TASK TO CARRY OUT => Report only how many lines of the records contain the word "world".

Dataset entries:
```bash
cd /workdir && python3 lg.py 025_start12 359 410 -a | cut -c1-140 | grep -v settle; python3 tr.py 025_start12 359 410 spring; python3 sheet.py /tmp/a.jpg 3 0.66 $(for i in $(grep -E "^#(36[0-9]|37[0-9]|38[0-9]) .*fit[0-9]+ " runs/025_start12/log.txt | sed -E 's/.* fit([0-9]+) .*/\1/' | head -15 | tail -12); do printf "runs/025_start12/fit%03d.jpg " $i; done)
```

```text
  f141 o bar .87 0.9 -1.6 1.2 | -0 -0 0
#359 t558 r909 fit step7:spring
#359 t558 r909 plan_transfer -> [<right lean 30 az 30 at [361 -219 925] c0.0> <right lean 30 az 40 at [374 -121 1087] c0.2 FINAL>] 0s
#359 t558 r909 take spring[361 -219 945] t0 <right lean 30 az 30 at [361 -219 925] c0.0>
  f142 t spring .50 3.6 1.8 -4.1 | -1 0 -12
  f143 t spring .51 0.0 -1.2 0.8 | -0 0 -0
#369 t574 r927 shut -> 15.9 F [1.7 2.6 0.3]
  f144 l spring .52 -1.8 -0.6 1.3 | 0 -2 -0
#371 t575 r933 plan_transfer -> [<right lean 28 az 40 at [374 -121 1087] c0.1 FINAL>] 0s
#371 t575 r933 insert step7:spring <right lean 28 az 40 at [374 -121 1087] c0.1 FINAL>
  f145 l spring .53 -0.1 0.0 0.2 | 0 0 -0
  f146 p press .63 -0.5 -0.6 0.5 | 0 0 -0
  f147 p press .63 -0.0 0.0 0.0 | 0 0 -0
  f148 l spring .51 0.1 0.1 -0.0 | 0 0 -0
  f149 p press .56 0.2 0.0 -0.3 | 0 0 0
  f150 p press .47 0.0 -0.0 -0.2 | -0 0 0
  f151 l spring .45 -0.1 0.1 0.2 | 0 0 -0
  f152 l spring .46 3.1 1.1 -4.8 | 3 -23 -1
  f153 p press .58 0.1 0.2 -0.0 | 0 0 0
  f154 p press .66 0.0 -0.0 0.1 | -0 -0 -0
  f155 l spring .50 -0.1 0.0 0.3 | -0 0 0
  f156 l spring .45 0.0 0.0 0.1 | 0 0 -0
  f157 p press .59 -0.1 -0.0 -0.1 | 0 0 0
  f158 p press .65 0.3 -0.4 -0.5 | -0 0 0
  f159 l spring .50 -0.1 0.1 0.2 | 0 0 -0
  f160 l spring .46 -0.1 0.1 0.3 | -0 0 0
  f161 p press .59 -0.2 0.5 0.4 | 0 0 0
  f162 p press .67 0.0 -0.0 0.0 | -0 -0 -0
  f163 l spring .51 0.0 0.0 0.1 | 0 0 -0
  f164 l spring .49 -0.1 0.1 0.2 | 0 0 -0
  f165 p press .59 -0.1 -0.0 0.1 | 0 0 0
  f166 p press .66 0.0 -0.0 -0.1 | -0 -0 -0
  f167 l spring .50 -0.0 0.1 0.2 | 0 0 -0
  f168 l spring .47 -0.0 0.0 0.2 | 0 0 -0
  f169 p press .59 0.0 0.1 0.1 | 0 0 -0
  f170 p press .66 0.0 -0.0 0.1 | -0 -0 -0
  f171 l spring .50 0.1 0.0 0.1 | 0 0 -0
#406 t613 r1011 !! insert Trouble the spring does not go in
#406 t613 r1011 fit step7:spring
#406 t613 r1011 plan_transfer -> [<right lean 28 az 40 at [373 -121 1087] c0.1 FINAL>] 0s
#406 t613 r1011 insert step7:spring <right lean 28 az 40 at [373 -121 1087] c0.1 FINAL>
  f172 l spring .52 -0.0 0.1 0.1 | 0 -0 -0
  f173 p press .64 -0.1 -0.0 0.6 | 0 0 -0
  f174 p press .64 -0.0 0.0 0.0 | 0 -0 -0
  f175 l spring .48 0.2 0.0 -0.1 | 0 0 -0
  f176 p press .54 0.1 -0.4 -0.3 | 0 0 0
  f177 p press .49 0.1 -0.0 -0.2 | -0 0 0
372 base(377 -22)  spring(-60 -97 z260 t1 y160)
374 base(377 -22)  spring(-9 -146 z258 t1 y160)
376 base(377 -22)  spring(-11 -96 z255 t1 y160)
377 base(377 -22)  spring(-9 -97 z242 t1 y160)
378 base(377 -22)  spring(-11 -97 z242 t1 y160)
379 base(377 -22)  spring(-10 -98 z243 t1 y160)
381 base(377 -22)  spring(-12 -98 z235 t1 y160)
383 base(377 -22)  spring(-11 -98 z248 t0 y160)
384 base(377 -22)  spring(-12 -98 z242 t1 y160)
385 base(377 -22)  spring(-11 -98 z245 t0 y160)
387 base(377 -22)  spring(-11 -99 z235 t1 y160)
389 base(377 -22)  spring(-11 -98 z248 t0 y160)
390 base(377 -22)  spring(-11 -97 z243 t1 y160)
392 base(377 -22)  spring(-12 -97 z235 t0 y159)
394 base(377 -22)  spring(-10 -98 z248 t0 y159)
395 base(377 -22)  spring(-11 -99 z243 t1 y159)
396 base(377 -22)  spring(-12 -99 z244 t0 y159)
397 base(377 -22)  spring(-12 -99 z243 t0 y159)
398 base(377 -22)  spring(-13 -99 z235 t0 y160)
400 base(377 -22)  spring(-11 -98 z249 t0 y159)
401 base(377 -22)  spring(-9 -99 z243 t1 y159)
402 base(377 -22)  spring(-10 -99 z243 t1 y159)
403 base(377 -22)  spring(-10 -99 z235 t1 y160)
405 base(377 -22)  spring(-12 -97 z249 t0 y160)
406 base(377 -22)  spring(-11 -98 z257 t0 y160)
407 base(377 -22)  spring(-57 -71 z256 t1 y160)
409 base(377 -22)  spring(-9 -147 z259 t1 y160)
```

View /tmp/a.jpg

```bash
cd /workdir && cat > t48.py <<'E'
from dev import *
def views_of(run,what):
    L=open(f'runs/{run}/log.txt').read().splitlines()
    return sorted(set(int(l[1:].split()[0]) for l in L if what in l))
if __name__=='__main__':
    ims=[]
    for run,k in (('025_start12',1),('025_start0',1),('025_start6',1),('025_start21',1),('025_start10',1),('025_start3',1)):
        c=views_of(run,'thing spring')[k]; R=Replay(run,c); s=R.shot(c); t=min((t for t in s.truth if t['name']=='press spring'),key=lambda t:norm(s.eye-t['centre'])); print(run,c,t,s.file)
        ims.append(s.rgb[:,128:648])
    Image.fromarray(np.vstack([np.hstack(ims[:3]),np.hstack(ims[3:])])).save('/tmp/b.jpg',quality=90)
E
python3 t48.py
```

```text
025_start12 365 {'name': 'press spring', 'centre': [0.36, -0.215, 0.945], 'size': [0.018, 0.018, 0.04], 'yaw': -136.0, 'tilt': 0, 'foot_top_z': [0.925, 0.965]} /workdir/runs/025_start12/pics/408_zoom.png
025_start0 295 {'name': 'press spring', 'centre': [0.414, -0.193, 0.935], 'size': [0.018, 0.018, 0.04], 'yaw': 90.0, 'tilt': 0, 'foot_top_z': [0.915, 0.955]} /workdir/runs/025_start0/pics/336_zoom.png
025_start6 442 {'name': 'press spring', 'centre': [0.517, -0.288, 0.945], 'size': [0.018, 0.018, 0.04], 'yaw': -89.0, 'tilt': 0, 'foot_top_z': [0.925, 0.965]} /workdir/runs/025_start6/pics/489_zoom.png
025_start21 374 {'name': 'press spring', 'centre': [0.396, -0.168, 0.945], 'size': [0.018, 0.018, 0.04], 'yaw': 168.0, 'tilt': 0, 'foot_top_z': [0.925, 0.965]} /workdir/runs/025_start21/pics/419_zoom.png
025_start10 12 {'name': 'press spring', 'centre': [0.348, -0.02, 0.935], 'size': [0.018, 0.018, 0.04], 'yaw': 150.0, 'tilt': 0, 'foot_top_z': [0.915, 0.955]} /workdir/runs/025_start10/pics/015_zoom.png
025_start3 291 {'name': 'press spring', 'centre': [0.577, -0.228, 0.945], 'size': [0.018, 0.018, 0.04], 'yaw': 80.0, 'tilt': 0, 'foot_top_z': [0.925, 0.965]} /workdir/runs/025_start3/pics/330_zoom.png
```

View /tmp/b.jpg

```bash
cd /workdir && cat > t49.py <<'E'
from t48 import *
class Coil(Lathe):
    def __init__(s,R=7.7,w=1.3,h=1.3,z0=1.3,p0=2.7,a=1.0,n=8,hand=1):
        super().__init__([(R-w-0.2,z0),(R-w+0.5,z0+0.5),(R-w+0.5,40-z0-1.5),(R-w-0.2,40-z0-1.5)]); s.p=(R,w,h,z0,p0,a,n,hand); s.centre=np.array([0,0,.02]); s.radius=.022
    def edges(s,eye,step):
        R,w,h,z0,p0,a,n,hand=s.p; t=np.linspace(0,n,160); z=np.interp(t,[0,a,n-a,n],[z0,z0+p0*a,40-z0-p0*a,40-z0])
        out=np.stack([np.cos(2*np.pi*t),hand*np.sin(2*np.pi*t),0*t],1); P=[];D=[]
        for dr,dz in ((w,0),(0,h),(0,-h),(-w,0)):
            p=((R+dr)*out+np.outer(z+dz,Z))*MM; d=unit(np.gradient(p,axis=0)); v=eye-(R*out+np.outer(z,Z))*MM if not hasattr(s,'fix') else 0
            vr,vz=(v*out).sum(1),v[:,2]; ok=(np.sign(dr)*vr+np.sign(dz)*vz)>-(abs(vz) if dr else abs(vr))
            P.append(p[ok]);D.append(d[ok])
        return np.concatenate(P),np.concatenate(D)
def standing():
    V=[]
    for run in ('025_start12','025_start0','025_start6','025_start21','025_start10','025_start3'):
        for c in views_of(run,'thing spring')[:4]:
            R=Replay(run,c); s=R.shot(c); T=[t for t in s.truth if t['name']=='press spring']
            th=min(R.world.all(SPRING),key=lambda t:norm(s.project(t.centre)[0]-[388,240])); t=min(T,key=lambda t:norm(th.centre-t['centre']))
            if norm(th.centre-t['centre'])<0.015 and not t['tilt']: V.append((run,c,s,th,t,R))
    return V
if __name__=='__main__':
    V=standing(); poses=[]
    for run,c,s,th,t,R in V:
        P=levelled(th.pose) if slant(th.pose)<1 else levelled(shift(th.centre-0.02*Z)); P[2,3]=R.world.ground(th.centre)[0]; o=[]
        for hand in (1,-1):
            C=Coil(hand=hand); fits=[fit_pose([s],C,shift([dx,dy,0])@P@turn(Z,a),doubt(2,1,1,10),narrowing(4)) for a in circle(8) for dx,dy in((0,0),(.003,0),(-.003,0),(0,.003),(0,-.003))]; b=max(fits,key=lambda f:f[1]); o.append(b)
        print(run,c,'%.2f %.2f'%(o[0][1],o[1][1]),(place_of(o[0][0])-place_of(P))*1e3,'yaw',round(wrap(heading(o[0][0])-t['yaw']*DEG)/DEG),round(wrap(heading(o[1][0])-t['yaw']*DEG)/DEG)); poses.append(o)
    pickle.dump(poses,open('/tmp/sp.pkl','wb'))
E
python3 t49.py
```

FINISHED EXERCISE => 2